ICMAB participates in the BIG-MAP project with IP M. Rosa Palacín. The ICMAB team involved in BIG-MAP holds expertise in solid state chemistry and electrochemistry applied to battery materials and electronic structure theory codes such as SIESTA and will be active in tasks related to management, exploitation and outreach, modelling and experimental research in multivalent battery chemistries.

At the conference, the BIG-MAP project was presented by its coordinator, Tejs Vegge with the talk "Accelerating research by reinventing the way we do research". 

Battery 2030+ Annual Conference

This year the Annual conference for Battery 2030+ was a two-day event at the Ångström Laboratory in Uppsala University. The event was loaded with insights in the complex materia that constitutes batteries. Industry was well represented, about 20 percent of the 300 participants.

This Annual Conference included presentations from industry, a keynote session by Clare Gray from the University of Cambridge, Young scientists’ sessions, poster pitches and poster sessions as well as lots of networking opportunities. In addition, in this Annual Conference the new research projects joining the initiative in 2023 were presented.

The Annual Conference gave the opportunity to network with key stakeholders of the battery research community and engage in meaningful discussions to empower green innovation in this field.

Welcome words from the commission was given by Mr Aymard de Touzalin DG CNECT, up till recently program officer for the Battery 2030+ consortium. Kristina Edström, coordinator of Battery 2030+ gave some golden nuggets of what the initiative has achieved so far. Mr Olivier Dahon from 12 EIC Pathfinder Open inspired people to think about innovation possibilities offered by the EU commission

End results for the current six research projects (belonging to this phase) and the vision for the six new projects (belonging to the next phase) were presented. This excellent opportunity to cross examine the projects, to exchange fruitful ideas, experiences and share results was very well received.

You can check thee full programme here.

More details about the conference

Top researchers like Clare Grey and Jean-Marie Tarascon shared their profound knowledge, Clare Grey, from Cambridge University, talked about how new spectroscopic approaches have been developed that can directly visualize intercalation mechanisms, phase transitions, degradation processes and ion transport phenomenon. Jean-Marie Tarascon, Collège de France, talked about optical sensing from concepts to applications in batteries.

Going from concept, or basic research to application, was generally high on the agenda for the industry participants. As we all know batteries are highly complex and they are not simply linear scalable. A battery coin in the lab will most likely behave completely differently if just upscaled to a pouch cell in an EV-pack.

There is no question however that the transition from promising lab results to industrial uptake is urgent. Global battery need was about 300 GWh three years ago, and in two years, 2025 it is expected to be as much as 1 700 GWh. A more than five-fold increase.
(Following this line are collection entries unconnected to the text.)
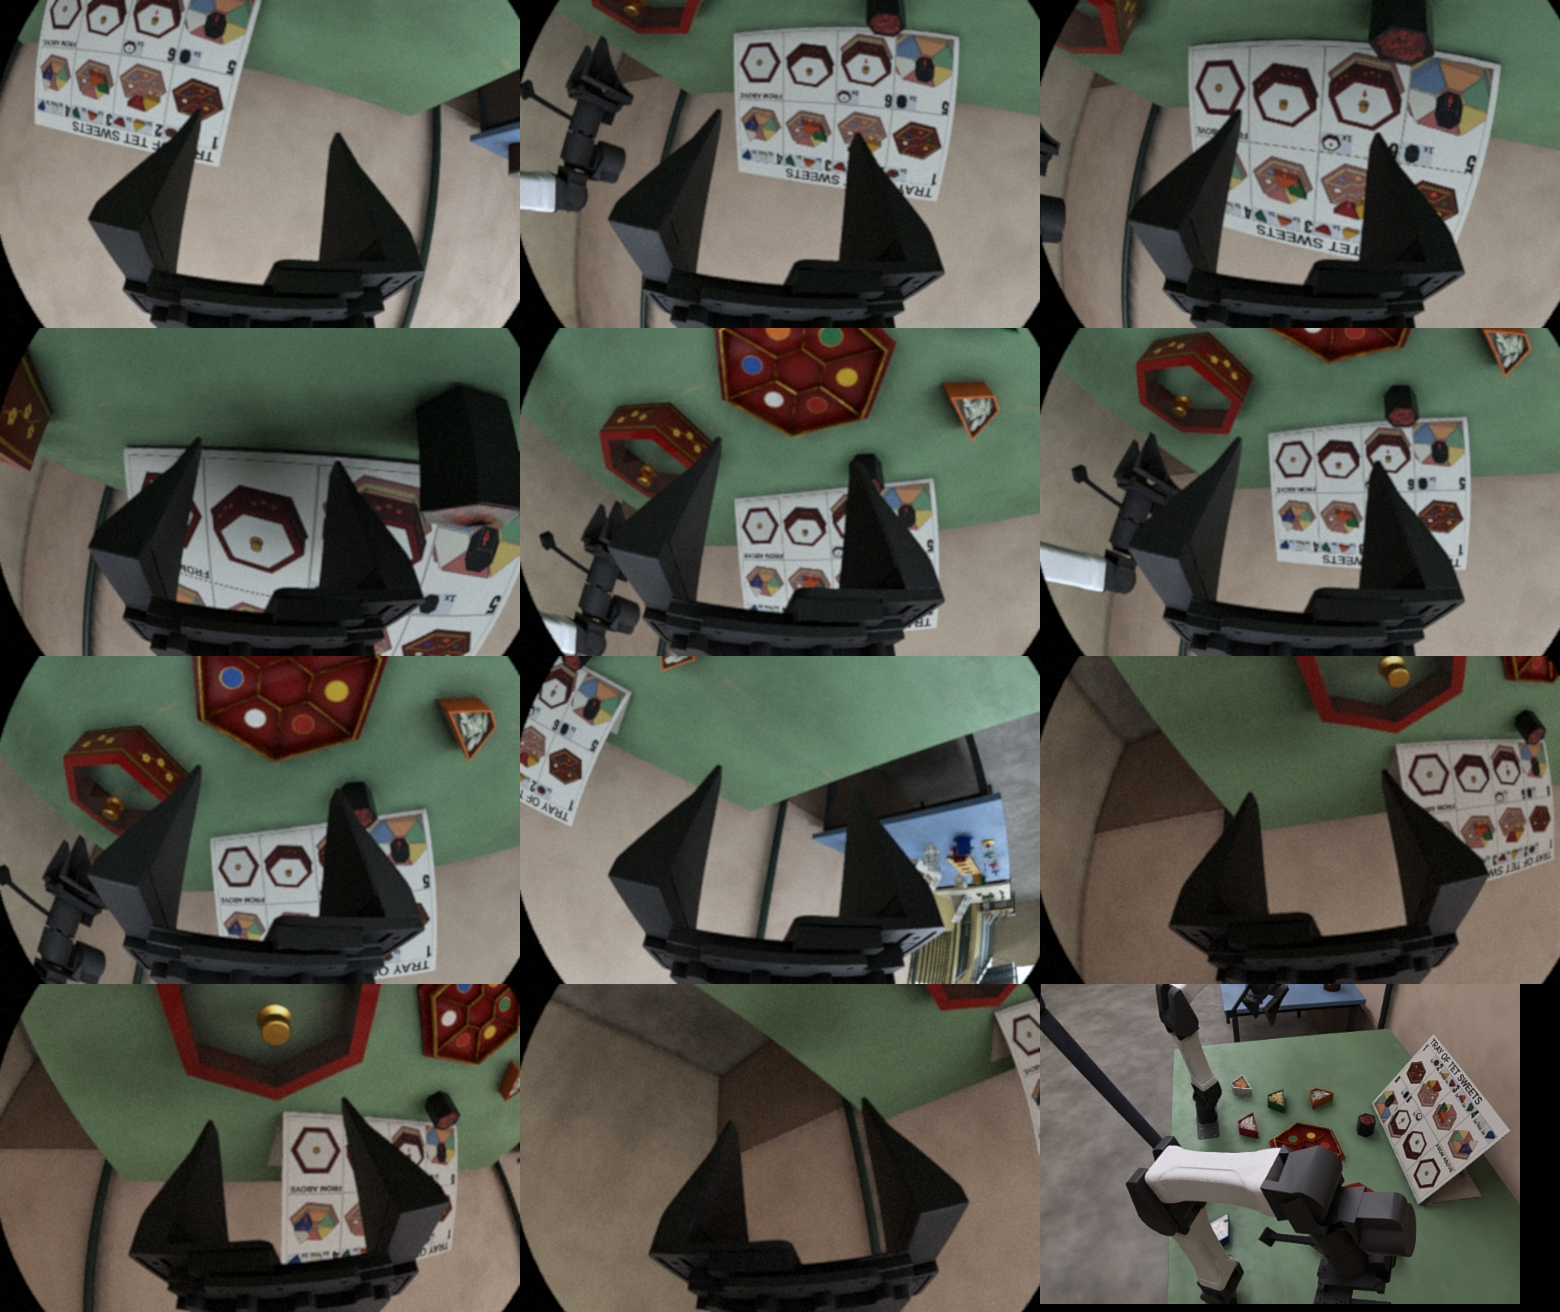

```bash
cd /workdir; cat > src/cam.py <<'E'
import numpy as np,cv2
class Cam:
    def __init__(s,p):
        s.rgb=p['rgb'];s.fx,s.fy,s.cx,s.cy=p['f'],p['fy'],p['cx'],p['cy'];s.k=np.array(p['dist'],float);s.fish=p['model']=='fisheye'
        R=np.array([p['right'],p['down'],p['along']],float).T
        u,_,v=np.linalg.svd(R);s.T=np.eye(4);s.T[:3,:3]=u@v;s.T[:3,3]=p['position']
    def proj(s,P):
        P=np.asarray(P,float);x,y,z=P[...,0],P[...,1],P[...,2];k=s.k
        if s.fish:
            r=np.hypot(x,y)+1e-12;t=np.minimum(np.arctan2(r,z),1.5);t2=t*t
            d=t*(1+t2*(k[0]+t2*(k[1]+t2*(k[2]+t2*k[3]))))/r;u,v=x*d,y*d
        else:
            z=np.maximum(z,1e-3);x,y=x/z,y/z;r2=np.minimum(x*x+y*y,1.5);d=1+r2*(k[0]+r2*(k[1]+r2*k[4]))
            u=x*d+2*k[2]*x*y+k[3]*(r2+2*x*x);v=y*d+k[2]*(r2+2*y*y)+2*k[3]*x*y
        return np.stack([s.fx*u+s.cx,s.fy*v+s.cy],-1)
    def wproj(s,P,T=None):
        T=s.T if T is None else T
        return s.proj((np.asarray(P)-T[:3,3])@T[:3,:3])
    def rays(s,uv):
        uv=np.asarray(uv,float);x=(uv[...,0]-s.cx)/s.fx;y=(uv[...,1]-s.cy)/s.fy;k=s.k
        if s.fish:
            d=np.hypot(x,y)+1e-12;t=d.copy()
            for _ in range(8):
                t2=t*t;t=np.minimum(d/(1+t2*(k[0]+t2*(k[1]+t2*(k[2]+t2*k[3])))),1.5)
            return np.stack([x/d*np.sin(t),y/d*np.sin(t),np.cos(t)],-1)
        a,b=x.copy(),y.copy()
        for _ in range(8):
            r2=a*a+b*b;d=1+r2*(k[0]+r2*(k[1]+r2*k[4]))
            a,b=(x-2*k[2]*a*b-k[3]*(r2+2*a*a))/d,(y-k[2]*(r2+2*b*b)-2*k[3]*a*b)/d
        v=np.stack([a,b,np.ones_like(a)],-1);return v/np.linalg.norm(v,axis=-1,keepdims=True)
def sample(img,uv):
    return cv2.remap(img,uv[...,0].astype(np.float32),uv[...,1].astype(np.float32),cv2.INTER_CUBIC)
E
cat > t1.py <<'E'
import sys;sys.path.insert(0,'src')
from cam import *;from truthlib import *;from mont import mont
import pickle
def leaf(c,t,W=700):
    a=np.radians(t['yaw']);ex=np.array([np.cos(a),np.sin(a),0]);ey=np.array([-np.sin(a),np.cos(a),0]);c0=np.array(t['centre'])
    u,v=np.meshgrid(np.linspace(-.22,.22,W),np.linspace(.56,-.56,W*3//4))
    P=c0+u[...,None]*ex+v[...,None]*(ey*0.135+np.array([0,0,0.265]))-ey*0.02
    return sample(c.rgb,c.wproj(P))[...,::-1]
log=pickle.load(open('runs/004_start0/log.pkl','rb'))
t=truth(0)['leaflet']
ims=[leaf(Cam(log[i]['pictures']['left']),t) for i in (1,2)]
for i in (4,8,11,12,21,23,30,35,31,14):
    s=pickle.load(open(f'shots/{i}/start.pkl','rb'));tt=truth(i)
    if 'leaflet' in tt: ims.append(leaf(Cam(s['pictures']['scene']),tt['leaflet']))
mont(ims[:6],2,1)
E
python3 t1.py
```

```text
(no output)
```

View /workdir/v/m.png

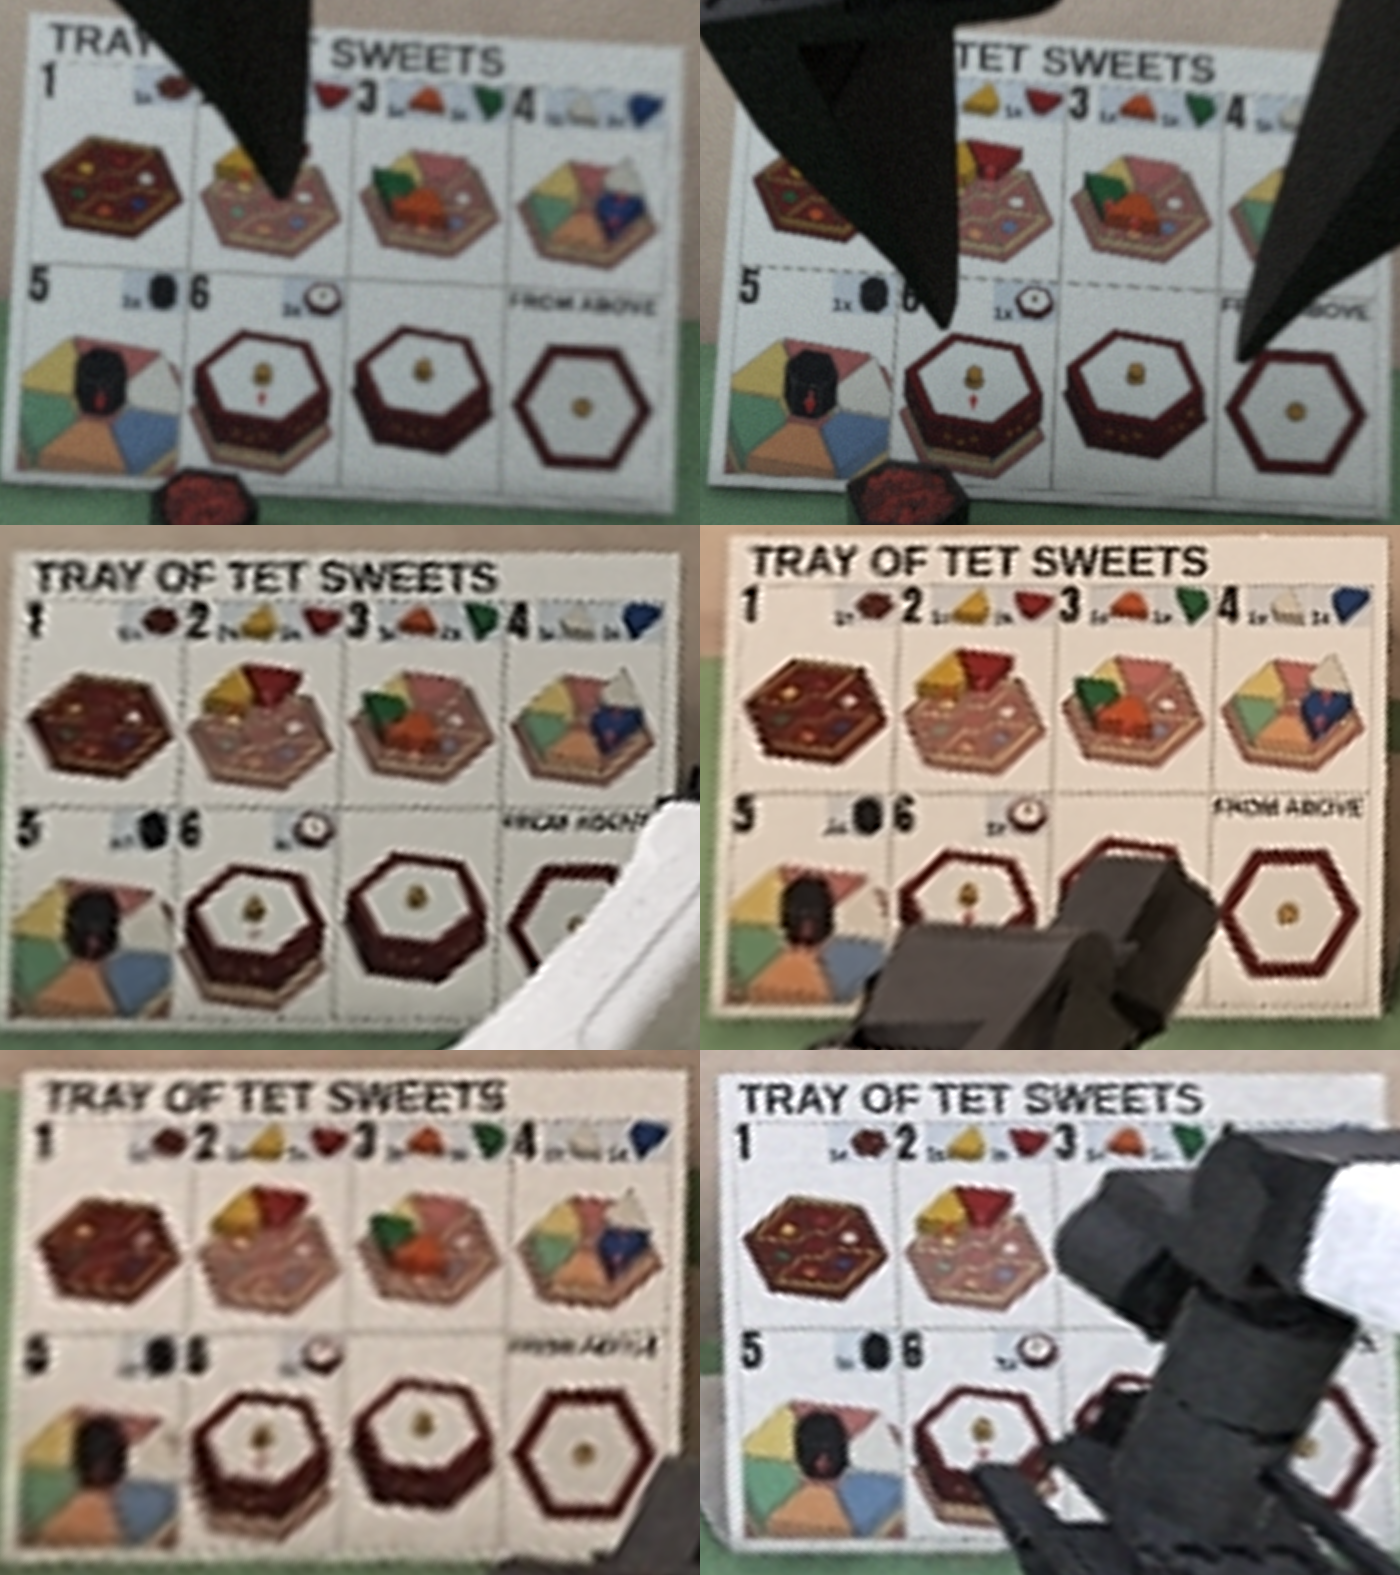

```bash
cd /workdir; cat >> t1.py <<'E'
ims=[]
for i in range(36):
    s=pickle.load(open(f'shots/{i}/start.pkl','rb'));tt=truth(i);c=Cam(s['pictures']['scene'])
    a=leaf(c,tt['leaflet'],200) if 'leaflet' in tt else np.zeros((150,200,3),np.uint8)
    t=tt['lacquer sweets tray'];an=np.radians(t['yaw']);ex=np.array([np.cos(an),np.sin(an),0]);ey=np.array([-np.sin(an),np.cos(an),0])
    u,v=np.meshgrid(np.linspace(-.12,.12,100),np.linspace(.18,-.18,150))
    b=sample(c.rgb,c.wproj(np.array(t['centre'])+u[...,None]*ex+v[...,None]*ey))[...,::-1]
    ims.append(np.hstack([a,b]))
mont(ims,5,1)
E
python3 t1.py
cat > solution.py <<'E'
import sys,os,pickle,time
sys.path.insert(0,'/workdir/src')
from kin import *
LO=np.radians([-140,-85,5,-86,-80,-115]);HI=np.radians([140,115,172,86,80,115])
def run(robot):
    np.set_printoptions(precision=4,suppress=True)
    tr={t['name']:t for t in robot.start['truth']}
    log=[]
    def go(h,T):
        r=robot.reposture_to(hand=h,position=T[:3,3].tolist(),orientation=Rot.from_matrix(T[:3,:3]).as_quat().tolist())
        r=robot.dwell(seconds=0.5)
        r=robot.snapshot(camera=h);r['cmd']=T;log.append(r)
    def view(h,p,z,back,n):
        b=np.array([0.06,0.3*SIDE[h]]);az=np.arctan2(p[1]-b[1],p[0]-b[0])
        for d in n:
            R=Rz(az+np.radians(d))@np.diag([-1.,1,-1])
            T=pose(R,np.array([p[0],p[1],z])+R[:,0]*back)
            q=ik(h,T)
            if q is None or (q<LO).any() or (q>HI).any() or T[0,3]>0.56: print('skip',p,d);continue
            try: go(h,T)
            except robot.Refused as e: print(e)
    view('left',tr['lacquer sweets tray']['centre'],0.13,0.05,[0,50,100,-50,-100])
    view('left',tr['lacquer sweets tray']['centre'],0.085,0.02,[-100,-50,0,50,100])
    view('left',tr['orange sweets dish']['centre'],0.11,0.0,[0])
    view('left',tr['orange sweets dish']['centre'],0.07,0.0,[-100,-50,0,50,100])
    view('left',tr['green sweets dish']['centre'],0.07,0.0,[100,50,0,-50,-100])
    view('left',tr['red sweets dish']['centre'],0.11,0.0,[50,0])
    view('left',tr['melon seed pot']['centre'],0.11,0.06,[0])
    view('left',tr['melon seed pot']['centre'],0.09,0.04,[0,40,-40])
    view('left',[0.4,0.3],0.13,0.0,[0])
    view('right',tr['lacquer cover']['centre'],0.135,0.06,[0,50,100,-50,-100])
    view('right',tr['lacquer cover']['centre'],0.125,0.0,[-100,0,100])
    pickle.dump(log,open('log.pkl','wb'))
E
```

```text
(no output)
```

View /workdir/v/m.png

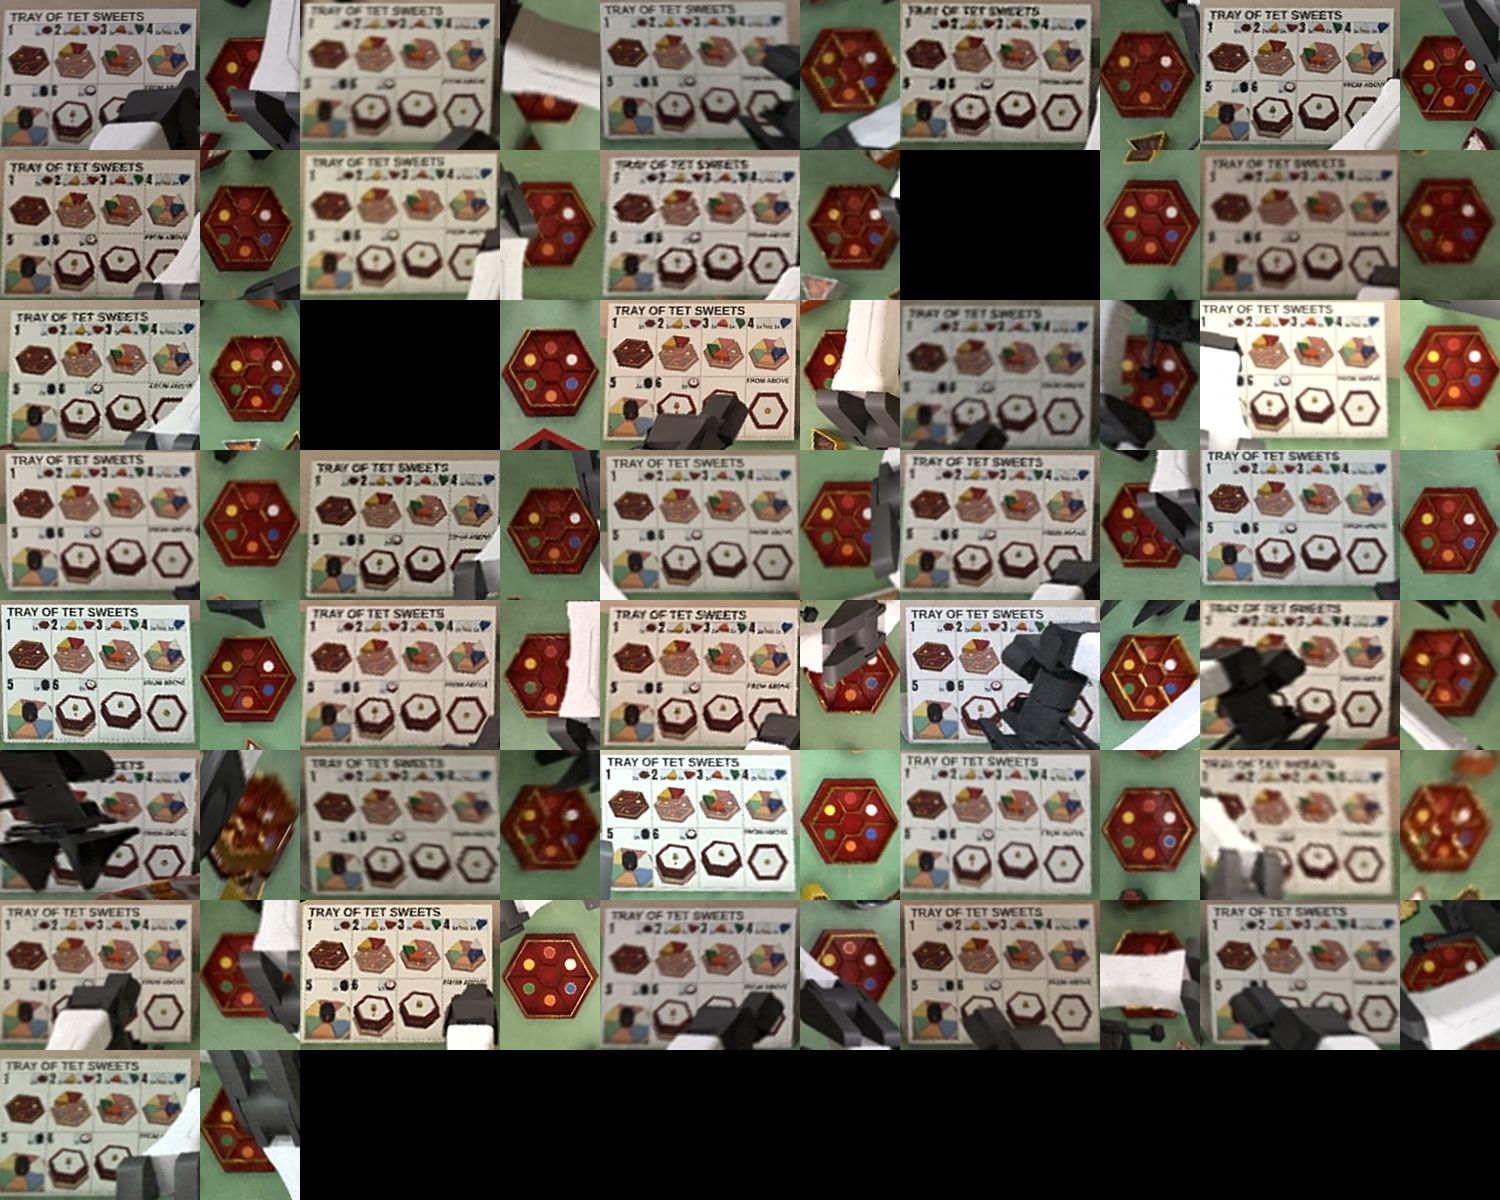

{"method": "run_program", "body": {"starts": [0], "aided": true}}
And the growth continues – by 2030 it is predicted to be 4 500 GWh, mainly driven by the transition to EVs, but also applications in the energy systems, Matthew Lacy from Scania told us. Maria Åstrand, Northvolt, focused on how this transition can be done green, which is getting more important considering the growth of the battery industry.

The conference also gave the opportunity to young scientists to share their views both through a poster exhibition and through presentation highlighting the young scientist manifesto.